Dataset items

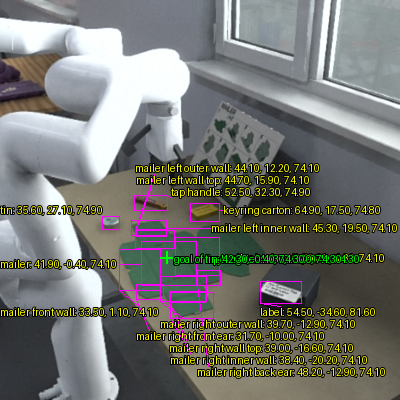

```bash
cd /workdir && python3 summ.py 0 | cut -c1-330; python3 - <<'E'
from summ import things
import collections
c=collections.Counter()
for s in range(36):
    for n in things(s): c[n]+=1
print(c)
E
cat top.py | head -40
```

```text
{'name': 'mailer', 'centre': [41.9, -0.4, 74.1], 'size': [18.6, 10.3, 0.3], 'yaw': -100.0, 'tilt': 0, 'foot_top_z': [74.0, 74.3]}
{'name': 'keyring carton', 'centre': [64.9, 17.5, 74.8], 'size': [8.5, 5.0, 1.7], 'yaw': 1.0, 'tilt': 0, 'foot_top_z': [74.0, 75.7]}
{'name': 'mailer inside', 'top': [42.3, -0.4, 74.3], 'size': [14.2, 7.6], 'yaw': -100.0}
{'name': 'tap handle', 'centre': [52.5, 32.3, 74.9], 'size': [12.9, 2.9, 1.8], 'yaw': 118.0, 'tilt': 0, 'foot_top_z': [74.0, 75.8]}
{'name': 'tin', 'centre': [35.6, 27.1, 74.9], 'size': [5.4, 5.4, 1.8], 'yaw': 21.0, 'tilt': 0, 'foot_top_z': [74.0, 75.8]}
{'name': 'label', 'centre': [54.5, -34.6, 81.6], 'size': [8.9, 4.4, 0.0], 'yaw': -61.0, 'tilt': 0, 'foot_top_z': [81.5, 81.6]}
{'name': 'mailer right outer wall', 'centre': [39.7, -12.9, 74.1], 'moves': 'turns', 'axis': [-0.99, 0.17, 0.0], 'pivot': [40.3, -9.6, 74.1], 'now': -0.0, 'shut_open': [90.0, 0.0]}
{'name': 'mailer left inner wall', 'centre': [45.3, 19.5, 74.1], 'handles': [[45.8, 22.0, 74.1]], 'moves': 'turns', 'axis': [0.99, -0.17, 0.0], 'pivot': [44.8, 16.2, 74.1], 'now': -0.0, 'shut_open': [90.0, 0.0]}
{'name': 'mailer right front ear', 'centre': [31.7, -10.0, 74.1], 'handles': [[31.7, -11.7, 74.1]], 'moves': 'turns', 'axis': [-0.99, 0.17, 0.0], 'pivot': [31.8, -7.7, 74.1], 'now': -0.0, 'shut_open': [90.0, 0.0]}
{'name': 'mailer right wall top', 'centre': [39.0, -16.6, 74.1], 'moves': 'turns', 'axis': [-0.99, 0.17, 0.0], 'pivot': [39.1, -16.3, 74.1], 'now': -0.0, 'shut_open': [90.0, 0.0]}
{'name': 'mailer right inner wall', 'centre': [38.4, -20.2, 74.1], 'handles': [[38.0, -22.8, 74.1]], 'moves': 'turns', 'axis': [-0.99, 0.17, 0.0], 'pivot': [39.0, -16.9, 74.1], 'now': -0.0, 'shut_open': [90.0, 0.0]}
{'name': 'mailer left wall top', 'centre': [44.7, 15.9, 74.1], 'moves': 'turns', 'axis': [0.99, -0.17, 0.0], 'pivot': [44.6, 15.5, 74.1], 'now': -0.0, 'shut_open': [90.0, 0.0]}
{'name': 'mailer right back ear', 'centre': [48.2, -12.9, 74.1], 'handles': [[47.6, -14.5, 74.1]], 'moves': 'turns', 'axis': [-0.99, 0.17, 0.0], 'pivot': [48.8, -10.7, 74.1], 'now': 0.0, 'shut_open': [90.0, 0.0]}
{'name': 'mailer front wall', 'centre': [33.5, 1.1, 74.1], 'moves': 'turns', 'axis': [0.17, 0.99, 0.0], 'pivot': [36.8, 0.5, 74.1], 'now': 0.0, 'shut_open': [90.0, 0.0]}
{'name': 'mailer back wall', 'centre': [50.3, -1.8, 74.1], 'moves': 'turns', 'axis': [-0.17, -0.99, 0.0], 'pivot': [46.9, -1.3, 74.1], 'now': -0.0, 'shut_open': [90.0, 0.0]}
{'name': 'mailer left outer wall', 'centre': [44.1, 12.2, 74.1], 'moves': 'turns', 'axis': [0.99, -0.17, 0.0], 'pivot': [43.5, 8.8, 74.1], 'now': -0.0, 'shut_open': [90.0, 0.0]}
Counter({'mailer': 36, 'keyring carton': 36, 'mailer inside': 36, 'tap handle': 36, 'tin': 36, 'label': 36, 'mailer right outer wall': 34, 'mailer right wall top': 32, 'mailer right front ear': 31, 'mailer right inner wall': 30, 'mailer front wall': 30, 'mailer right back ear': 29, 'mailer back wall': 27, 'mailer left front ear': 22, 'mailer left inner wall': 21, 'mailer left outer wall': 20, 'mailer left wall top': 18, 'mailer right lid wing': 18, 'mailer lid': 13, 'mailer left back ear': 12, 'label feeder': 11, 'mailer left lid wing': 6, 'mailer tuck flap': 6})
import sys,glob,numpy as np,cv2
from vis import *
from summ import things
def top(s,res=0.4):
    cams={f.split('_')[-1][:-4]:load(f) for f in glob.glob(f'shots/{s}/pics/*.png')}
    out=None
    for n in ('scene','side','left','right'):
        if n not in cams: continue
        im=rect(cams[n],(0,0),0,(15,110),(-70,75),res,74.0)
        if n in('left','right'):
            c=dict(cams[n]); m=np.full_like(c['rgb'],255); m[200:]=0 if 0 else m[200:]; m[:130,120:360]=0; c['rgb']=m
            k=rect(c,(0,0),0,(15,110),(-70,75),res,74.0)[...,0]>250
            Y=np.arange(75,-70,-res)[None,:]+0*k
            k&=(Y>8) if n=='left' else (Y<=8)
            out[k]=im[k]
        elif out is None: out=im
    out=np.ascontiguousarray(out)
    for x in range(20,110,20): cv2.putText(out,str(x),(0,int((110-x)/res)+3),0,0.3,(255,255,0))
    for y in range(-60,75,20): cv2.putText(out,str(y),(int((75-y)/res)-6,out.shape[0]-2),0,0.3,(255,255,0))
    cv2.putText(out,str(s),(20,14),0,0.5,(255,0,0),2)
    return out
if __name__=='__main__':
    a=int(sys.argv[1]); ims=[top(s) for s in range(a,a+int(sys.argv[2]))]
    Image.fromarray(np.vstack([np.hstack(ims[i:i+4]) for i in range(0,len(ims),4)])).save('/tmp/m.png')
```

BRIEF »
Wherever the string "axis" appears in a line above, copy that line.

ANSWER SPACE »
{'name': 'mailer right outer wall', 'centre': [39.7, -12.9, 74.1], 'moves': 'turns', 'axis': [-0.99, 0.17, 0.0], 'pivot': [40.3, -9.6, 74.1], 'now': -0.0, 'shut_open': [90.0, 0.0]}
{'name': 'mailer left inner wall', 'centre': [45.3, 19.5, 74.1], 'handles': [[45.8, 22.0, 74.1]], 'moves': 'turns', 'axis': [0.99, -0.17, 0.0], 'pivot': [44.8, 16.2, 74.1], 'now': -0.0, 'shut_open': [90.0, 0.0]}
{'name': 'mailer right front ear', 'centre': [31.7, -10.0, 74.1], 'handles': [[31.7, -11.7, 74.1]], 'moves': 'turns', 'axis': [-0.99, 0.17, 0.0], 'pivot': [31.8, -7.7, 74.1], 'now': -0.0, 'shut_open': [90.0, 0.0]}
{'name': 'mailer right wall top', 'centre': [39.0, -16.6, 74.1], 'moves': 'turns', 'axis': [-0.99, 0.17, 0.0], 'pivot': [39.1, -16.3, 74.1], 'now': -0.0, 'shut_open': [90.0, 0.0]}
{'name': 'mailer right inner wall', 'centre': [38.4, -20.2, 74.1], 'handles': [[38.0, -22.8, 74.1]], 'moves': 'turns', 'axis': [-0.99, 0.17, 0.0], 'pivot': [39.0, -16.9, 74.1], 'now': -0.0, 'shut_open': [90.0, 0.0]}
{'name': 'mailer left wall top', 'centre': [44.7, 15.9, 74.1], 'moves': 'turns', 'axis': [0.99, -0.17, 0.0], 'pivot': [44.6, 15.5, 74.1], 'now': -0.0, 'shut_open': [90.0, 0.0]}
{'name': 'mailer right back ear', 'centre': [48.2, -12.9, 74.1], 'handles': [[47.6, -14.5, 74.1]], 'moves': 'turns', 'axis': [-0.99, 0.17, 0.0], 'pivot': [48.8, -10.7, 74.1], 'now': 0.0, 'shut_open': [90.0, 0.0]}
{'name': 'mailer front wall', 'centre': [33.5, 1.1, 74.1], 'moves': 'turns', 'axis': [0.17, 0.99, 0.0], 'pivot': [36.8, 0.5, 74.1], 'now': 0.0, 'shut_open': [90.0, 0.0]}
{'name': 'mailer back wall', 'centre': [50.3, -1.8, 74.1], 'moves': 'turns', 'axis': [-0.17, -0.99, 0.0], 'pivot': [46.9, -1.3, 74.1], 'now': -0.0, 'shut_open': [90.0, 0.0]}
{'name': 'mailer left outer wall', 'centre': [44.1, 12.2, 74.1], 'moves': 'turns', 'axis': [0.99, -0.17, 0.0], 'pivot': [43.5, 8.8, 74.1], 'now': -0.0, 'shut_open': [90.0, 0.0]}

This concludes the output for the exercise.